A factor which appears to have played high importance in the Full Court’s thinking was the recognition (by both parties) that the awarding of the interlocutory injunction in this case was effectively final relief:

49.   In the present case the parties accept that the orders made below are effectively final in that the commercial viability of the Galaxy Tab 10.1 in the Australian market will be lost. We doubt whether the grant of interlocutory relief in the present case avoids frustration of the Court’s process. When one keeps in mind that the Court must seek to do justice to both parties, such a consequence for Samsung can hardly be described as other than a frustration of the Court’s process. In our view, the task facing her Honour was not simply to grant or refuse an injunction. The task was to protect the Court’s process from frustration, as best as could be done in the circumstances, following the guidelines laid down by the High Court in the cases to which we will refer in the next section of these reasons. An “all or nothing” outcome was unlikely to produce that result.

Followed at [50]:

In this case, given the primary judge’s findings as to the merits of both parties’ cases and the even weighting attributed by her Honour to the relevant factors under consideration in her assessment of the balance of convenience, an arrangement which shared the risk of loss was the best that could be done to avoid frustration of the Court’s process, at least in the absence of any conduct by either party which effectively made it the author of its own misfortune. The question, then, was whether Samsung’s conduct in refusing an early trial on the conditions offered, together with whatever may be made of the “eyes wide open” factor and the fact that Apple relies on two patents rather than one leads to the conclusion that Samsung should be denied a trial on the merits. …. (emphasis supplied)

then [51]:

…. Where the merits and the question of convenience are fairly evenly balanced, there will be no injustice in requiring that the party seeking relief demonstrate good prospects of success before imposing almost certain prejudice on the other side.

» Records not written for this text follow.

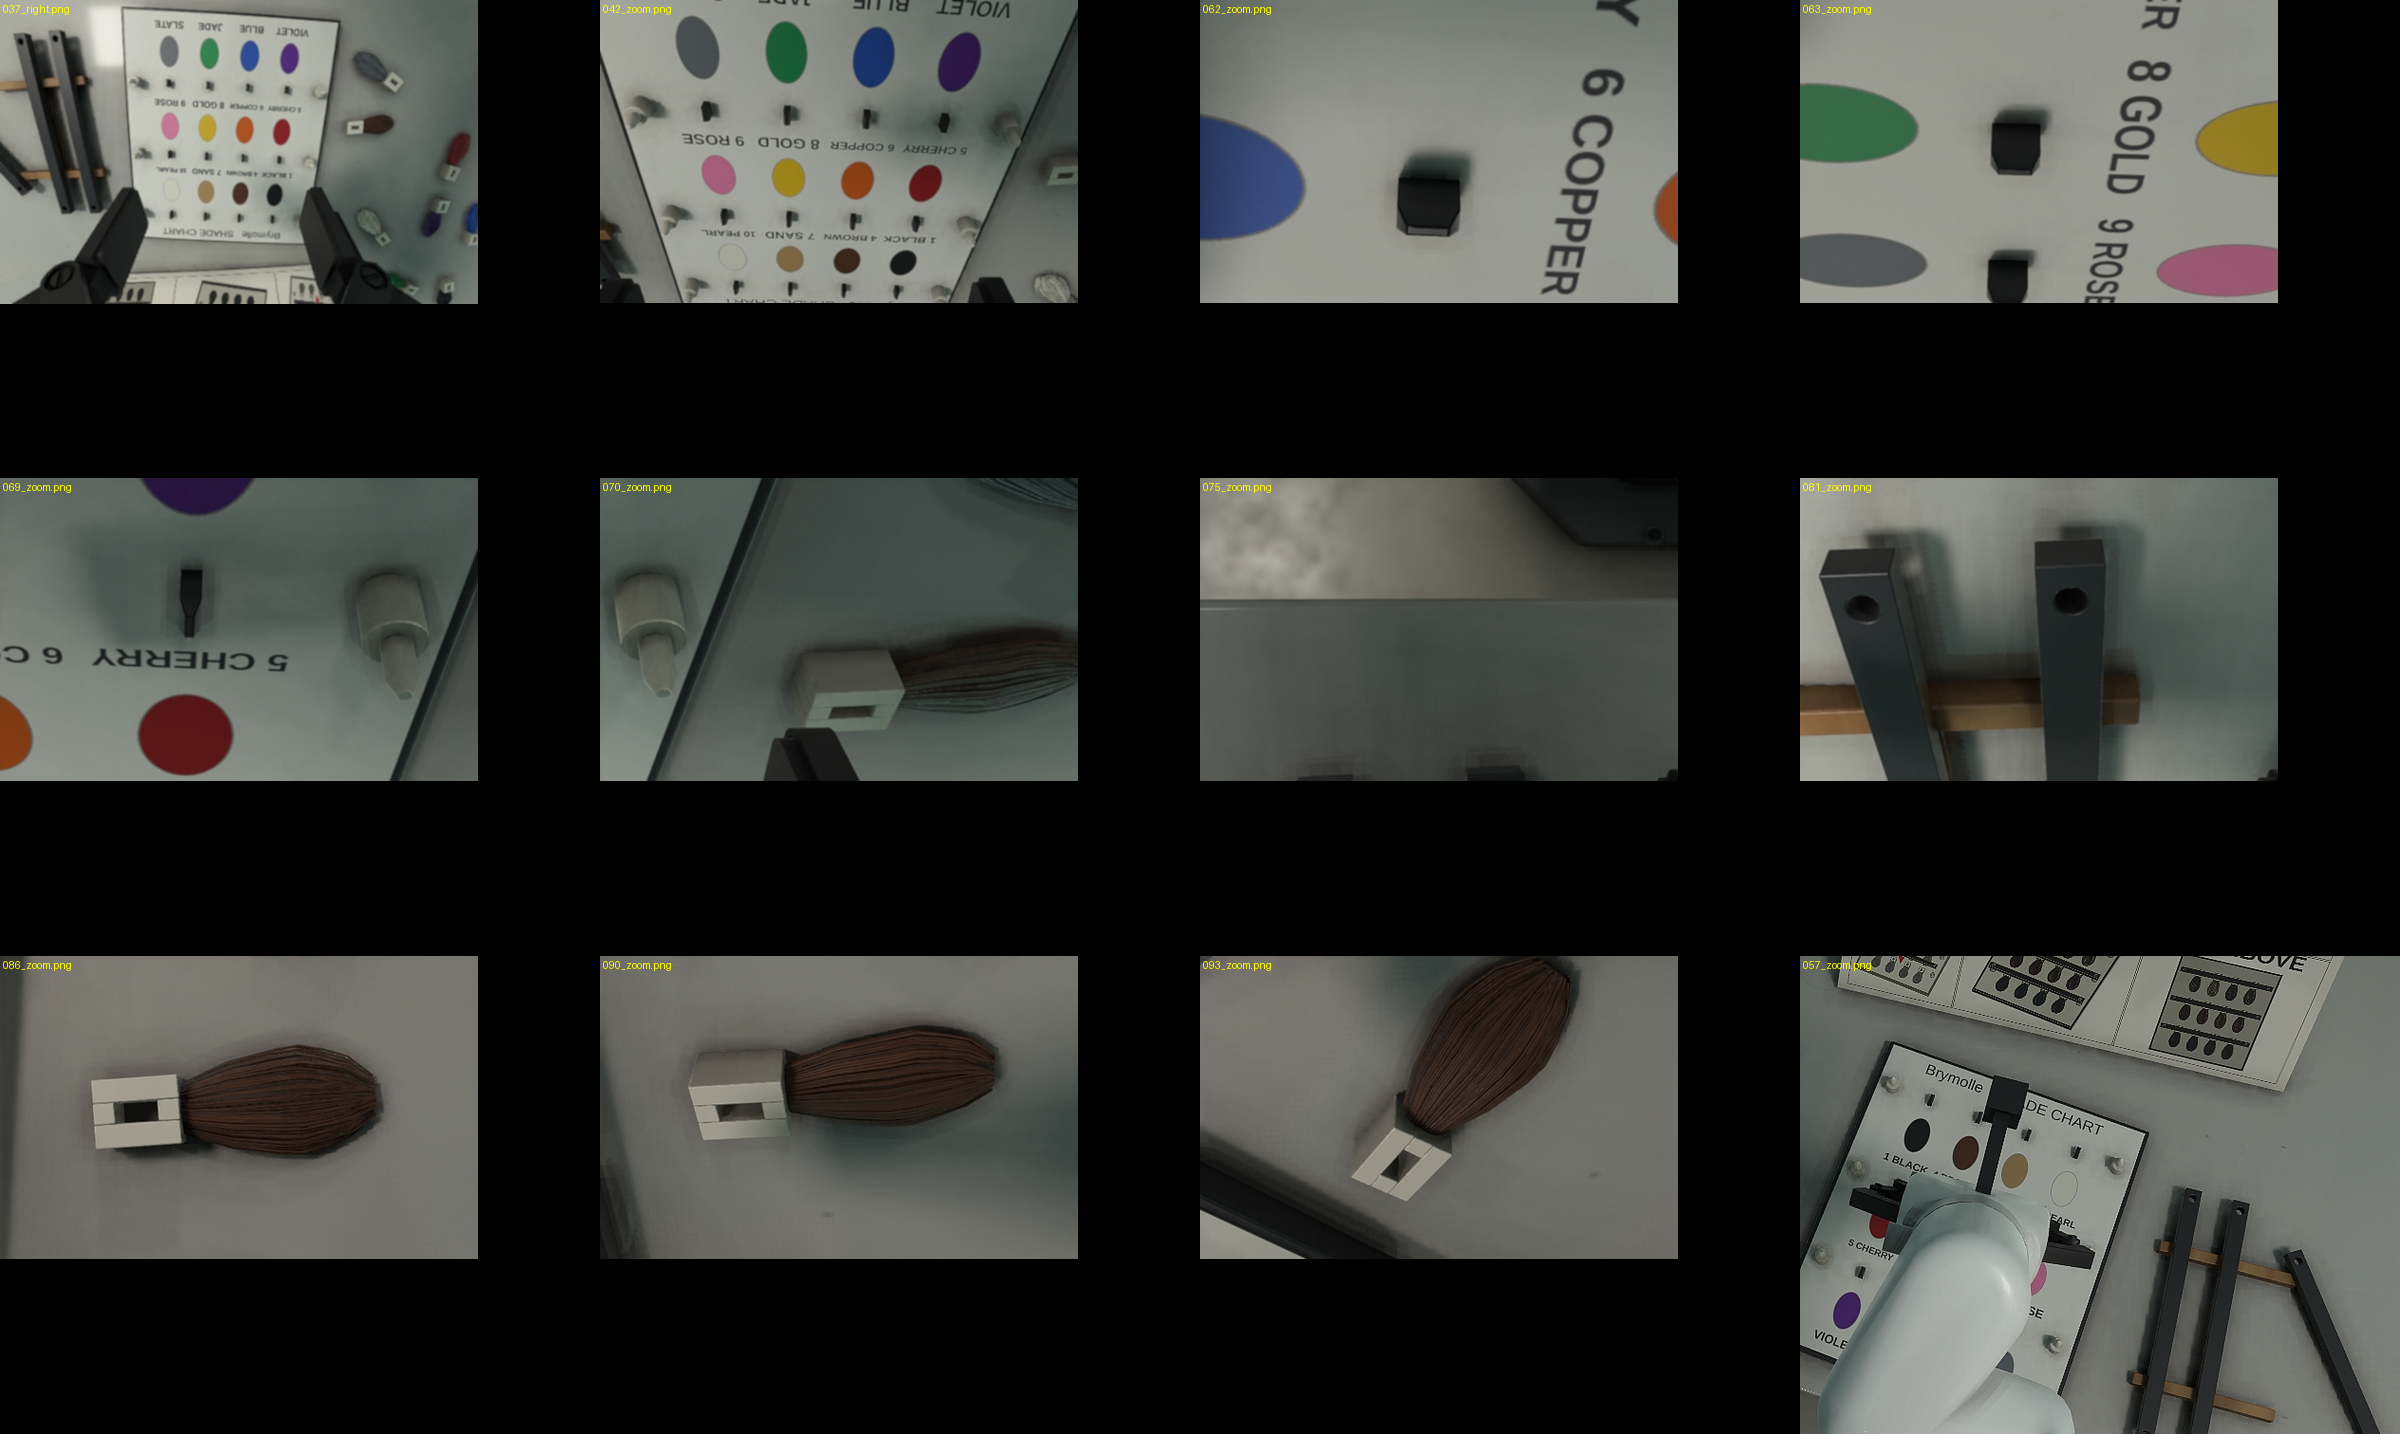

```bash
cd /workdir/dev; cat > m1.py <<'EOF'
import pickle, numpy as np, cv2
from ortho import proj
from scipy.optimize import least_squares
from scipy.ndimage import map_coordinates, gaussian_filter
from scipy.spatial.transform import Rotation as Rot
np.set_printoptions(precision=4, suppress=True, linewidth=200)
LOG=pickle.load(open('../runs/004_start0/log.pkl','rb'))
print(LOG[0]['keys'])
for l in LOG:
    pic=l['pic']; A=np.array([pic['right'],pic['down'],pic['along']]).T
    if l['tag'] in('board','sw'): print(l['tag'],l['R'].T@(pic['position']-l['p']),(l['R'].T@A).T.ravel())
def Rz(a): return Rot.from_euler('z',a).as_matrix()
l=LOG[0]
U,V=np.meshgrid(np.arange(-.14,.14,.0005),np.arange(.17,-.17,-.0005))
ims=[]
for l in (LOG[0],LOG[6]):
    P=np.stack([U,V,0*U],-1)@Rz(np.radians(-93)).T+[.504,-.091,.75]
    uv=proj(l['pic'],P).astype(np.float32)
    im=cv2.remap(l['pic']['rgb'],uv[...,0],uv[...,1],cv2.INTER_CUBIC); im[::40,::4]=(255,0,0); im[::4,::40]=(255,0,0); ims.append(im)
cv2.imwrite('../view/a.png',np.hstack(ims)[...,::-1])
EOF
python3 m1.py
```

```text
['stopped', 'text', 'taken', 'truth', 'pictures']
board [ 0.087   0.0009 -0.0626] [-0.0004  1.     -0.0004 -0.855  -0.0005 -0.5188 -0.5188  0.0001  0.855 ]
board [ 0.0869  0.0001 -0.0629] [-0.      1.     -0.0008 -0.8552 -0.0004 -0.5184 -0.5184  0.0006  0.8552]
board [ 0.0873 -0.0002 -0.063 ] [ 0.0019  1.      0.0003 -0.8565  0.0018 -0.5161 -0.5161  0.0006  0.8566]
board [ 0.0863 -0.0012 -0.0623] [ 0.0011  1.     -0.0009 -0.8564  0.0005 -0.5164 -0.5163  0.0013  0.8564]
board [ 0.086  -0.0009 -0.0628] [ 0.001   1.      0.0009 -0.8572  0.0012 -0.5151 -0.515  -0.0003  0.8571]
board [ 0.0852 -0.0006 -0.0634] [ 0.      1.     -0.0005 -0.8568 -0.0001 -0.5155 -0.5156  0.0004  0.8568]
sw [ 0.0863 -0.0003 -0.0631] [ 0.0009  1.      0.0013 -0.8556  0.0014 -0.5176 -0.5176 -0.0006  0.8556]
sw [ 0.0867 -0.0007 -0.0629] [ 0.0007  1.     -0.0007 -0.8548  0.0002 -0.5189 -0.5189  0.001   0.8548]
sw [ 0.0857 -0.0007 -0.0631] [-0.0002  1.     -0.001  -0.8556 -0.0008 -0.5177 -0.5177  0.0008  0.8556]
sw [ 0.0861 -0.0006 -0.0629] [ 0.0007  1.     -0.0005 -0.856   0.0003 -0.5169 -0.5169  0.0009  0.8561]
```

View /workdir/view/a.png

The strength of Apple’s case

Apple argued that Samsung’s importation and sale of the Galaxy Tab 10.1 would infringe:

Claim 6 provided:

6. A touch panel having a transparent capacitive sensing medium configured to detect multiple touches or near touches that occur at a same time and at distinct locations in a plane of the touch panel and to produce distinct signals representative of a location of the touches on the plane of the touch panel for each of the multiple touches, the transparent capacitive sensing medium comprising:
a first layer having a plurality of lines that are electrically isolated from one another and formed from a transparent conductive material; and
a second layer spatially separated from the first layer and having a plurality of lines that are electrically isolated from one another and formed from a transparent conductive material, the second conductive lines being positioned transverse to the first conductive lines, the intersection of transverse lines being positioned at different locations in the plane of the touch panel, each of the conductive lines being operatively coupled to capacitive monitoring circuitry,
wherein the first layer and the second layer are disposed on two sides of an optically transmissive member.

On this part of the case, the question was whether or not either or both of 2 layers in the Galaxy Tab 10.1’s screen (described as layer D and layer E) satisfied the requirement of “an optically transmissive member”.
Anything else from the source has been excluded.